Há uns tempos atrás, pensando em livros que gostaria de reler a breve ou médio prazo, inclui numa curta listagem esta obra de Yourcenar; demorei alguns meses - especialmente por ter menos oportunidades de leitura -, a ir resgatar o volume depositado na sala de estar, entre um Tabucchi (autor que tenho que pensar em reler um dia destes) e um Cardoso Pires (não "um" qualquer: O Delfim, livro que muito aprecio).
E foi uma leitura absolutamente gratificante. A escrita de Marguerite Yourcenar, suportando-me nas duas obras que conheço, é tremendamente precisa e, parece-me - visto tratar-se de um romance histórico (e eu que nem aprecio romances históricos...) -, rigorosa; aliás, na nota que serve de posfácio,  a autora não só explica a génese da obra (erigida ao longo de quarenta anos, com longos intervalos), como apresenta as suas fontes de informação e inspiração e algumas opções tomadas, ora para conferir verosimilhança, ora para beneficiar a narrativa.
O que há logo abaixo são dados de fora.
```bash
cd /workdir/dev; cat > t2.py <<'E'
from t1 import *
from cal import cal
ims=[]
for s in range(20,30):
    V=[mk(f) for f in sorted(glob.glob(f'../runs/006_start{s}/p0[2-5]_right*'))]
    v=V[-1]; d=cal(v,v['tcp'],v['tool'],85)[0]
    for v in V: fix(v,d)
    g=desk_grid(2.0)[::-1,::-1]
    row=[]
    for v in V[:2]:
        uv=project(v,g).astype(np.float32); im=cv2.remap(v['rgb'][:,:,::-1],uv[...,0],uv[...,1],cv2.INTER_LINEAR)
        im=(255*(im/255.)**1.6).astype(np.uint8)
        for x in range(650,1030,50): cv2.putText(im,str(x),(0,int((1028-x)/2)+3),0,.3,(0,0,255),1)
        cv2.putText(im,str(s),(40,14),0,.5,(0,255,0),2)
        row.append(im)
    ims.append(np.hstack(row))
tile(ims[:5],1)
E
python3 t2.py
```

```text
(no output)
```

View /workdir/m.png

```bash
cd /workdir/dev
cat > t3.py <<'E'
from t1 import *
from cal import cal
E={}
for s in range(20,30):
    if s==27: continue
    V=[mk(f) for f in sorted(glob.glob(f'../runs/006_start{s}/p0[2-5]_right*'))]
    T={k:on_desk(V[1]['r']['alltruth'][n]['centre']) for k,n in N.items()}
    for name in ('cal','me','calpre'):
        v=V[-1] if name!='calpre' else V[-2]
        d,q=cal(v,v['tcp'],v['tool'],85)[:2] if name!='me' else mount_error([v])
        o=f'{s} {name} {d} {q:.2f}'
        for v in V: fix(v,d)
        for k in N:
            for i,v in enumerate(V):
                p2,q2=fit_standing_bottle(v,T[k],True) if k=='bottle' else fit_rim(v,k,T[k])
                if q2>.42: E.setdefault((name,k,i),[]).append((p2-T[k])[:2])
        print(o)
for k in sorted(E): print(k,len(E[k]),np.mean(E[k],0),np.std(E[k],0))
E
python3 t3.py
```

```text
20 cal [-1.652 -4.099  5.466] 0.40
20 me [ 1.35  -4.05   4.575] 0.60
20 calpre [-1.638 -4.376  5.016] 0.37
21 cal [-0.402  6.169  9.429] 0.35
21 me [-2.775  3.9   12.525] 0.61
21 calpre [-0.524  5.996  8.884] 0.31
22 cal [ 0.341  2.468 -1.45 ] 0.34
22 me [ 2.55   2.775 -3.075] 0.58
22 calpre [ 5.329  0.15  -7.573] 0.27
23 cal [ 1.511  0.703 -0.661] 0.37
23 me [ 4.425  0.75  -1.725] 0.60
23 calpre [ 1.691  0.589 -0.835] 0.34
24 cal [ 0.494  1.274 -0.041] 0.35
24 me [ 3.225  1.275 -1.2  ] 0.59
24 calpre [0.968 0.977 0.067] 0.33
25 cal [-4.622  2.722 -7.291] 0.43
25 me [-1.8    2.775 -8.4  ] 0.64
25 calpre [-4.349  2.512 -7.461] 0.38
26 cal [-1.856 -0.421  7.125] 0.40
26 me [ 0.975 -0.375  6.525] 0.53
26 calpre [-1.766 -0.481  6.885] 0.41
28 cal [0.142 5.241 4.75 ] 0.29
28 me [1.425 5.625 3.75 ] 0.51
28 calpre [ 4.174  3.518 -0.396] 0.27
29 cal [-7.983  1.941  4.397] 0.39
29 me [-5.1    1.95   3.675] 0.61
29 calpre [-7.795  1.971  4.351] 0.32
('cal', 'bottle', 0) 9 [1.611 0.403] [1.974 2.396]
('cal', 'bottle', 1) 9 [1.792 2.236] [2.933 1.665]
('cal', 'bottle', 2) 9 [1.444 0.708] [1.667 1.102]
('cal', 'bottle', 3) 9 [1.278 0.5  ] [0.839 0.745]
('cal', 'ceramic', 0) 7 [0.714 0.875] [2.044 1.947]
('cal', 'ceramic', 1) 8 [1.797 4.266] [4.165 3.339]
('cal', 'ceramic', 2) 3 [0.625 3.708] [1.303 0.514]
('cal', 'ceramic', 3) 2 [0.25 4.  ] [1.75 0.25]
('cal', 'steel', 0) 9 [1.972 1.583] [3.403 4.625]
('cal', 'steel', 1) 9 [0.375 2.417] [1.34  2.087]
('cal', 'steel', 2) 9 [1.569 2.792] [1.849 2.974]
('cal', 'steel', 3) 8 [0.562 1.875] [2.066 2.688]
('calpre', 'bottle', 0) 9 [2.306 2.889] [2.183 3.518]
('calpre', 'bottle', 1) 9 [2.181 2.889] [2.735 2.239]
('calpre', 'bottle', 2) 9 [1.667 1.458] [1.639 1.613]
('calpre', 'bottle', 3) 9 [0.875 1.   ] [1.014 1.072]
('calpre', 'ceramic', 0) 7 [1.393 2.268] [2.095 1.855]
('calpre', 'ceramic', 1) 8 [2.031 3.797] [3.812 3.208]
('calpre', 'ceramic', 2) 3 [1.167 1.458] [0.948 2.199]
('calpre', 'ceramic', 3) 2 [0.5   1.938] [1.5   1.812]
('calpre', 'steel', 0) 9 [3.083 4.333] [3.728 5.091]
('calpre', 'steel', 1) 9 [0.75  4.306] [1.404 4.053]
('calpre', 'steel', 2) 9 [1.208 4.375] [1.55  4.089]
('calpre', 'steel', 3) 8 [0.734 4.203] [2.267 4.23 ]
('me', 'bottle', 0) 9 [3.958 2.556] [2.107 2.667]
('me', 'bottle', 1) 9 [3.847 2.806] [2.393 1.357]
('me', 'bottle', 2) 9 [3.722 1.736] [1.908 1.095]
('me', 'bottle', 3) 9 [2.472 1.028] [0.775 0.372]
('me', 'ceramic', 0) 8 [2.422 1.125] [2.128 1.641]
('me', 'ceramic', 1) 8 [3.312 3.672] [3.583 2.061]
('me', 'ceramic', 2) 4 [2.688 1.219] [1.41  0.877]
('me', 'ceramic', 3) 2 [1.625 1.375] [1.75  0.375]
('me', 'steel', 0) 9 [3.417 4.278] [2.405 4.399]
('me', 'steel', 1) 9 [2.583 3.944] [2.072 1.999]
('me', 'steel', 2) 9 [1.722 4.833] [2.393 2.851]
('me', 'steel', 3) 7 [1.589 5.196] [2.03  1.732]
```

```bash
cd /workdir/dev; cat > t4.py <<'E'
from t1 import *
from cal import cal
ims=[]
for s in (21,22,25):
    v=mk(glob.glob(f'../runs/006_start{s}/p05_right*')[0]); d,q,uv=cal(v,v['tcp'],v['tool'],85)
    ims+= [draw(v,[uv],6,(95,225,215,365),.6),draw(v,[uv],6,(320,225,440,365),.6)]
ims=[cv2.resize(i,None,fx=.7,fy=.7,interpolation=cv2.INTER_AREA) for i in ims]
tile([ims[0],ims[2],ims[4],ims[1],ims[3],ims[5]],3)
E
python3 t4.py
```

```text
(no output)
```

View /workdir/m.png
A ação de A Obra ao Negro desenvolve-se no século XVI, período de grandes transformações: desde logo o surgimento do movimento protestante e consequente reação católica (aquilo que usualmente se designa pela Contra-Reforma), mas também o Humanismo de raízes renascentistas e um certo racionalismo (de valorização do espírito crítico, de integração dos novos conhecimentos resultantes das descobertas marítimas, de questionamento científico para além dos dogmas mentais e religiosos - especialmente visível na ideia revolucionária de Copérnico -, etc.). Yourcenar relata-nos o percurso de Zenão: formado em teologia (estando destinado a uma carreira eclesiástica), este personagem é desde novo um espírito inquieto, estudioso, com um apurado sentido crítico, curioso (ou mesmo enciclopédico, pois interessa-se por mecânica, alquimia, fisionomia, medicina, filosofia); a sua personalidade leva-o a afastar-se do percurso clerical e a enveredar pelas ciências e pela prática da medicina. Publica algumas obras que prontamente são condenadas pela Igreja, passando a ser perseguido pela Inquisição e a viver na clandestinidade até à sua prisão... A última frase é, para mim, absolutamente marcante: «E isto é o mais longe que se pode chegar no fim de Zenão».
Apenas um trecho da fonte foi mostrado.